In one aspect of the present disclosure, a memory device is disclosed. The memory device includes a well formed in a substrate and extending along a first lateral direction, wherein the well has a first conductive type; a plurality of epitaxial structures disposed over the well, wherein the plurality of epitaxial structures have a second conductive type opposite to the first conductive type; and a common epitaxial structure disposed over the well, wherein the common epitaxial structure has the first conductive type and is in contact the well. A first group of the plurality of epitaxial structures are each in contact with the well, and a second group of the plurality of epitaxial structures each have a bottom surface separated from the well with a corresponding dielectric layer.

In another aspect of the present disclosure, a memory device is disclosed. The memory device includes a well formed in a substrate and extending along a first lateral direction, wherein the well has a first conductive type; a plurality of epitaxial structures disposed over the well, wherein the plurality of epitaxial structures have a second conductive type opposite to the first conductive type; a plurality of gate structures extending along a second lateral direction perpendicular to the first lateral direction, wherein each of the plurality of epitaxial structures is disposed next to a corresponding one of the plurality of gate structures along the first lateral direction; and a common epitaxial structure disposed over the well, wherein the common epitaxial structure has the first conductive type and is in contact with the well. A first group of the plurality of epitaxial structures are each in contact with the well, and a second group of the plurality of epitaxial structures each have a bottom surface separated from the well with a corresponding dielectric layer.

In yet another aspect of the present disclosure, a method for fabricating memory devices is disclosed. The method includes forming a well in a substrate, wherein the well extends along a first lateral direction and has a first conductive type. The method includes forming an active region over the well, wherein the active region extends along the first lateral direction. The method includes forming a plurality of gate structures over the active region, wherein the plurality of gate structures extend along a second lateral direction perpendicular to the first lateral direction. The method includes forming a dielectric layer in a first portion of the well, with a second portion and a third portion of the well exposed. The method includes forming a common epitaxial structure to contact the second portion of the well, wherein the common epitaxial structure has the first conductive type. The method includes forming a first epitaxial structure separated apart from the well with the dielectric layer, wherein the first epitaxial structure has a second conductive type. The method includes forming a second epitaxial structure to contact the third portion of the well, wherein the second epitaxial structure has the second conductive type.

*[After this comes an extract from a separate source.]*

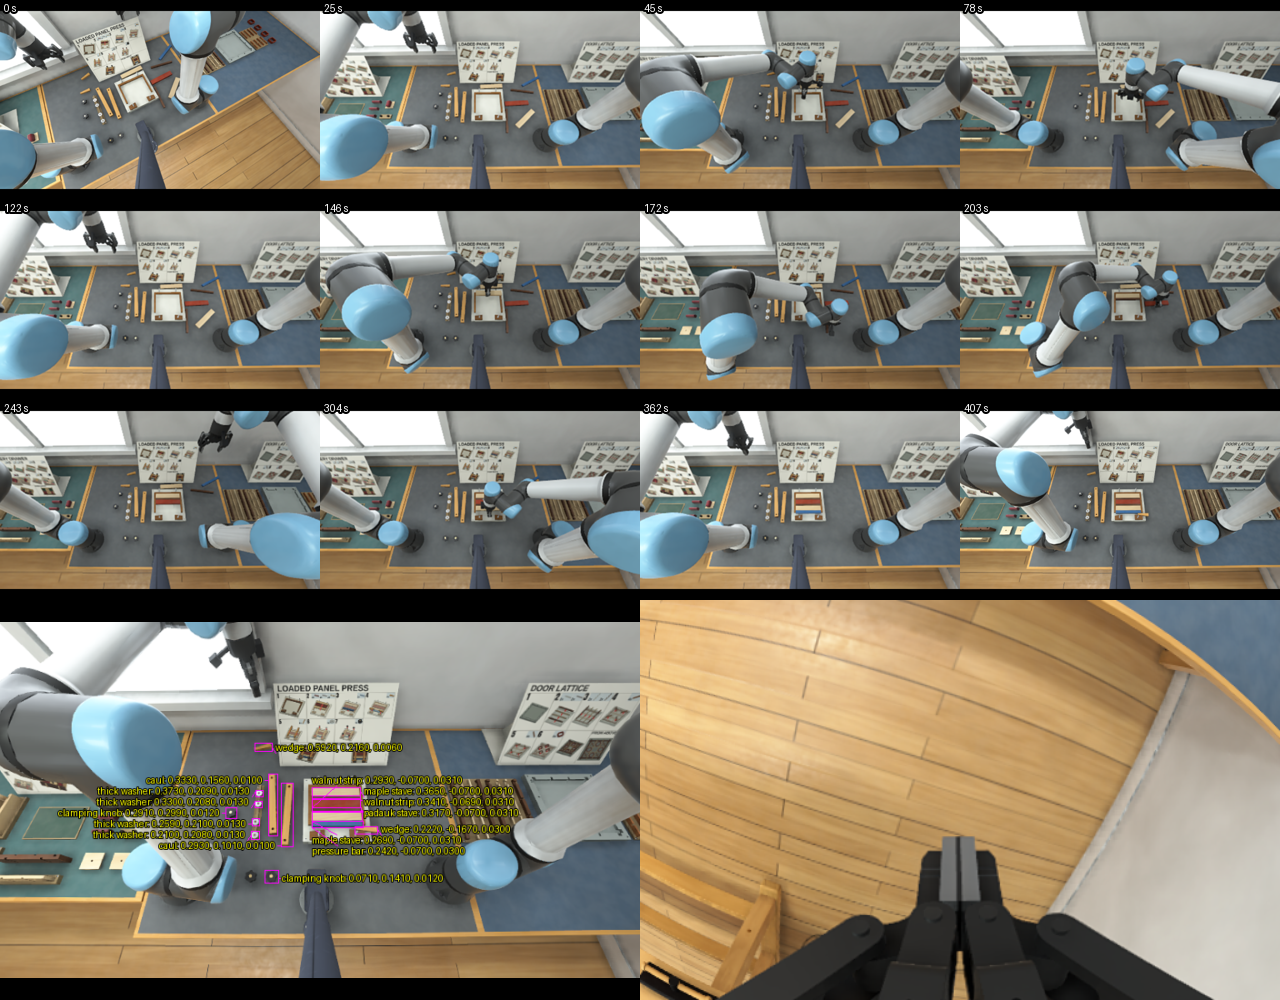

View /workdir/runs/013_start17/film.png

As used herein, the terms “about” and “approximately” generally indicates the value of a given quantity that can vary based on a particular technology node associated with the subject semiconductor device. Based on the particular technology node, the term “about” can indicate a value of a given quantity that varies within, for example, 10-30% of the value (e.g., +10%, ±20%, or ±30% of the value).

The foregoing outlines features of several embodiments so that those skilled in the art may better understand the aspects of the present disclosure. Those skilled in the art should appreciate that they may readily use the present disclosure as a basis for designing or modifying other processes and structures for carrying out the same purposes and/or achieving the same advantages of the embodiments introduced herein. Those skilled in the art should also realize that such equivalent constructions do not depart from the spirit and scope of the present disclosure, and that they may make various changes, substitutions, and alterations herein without departing from the spirit and scope of the present disclosure.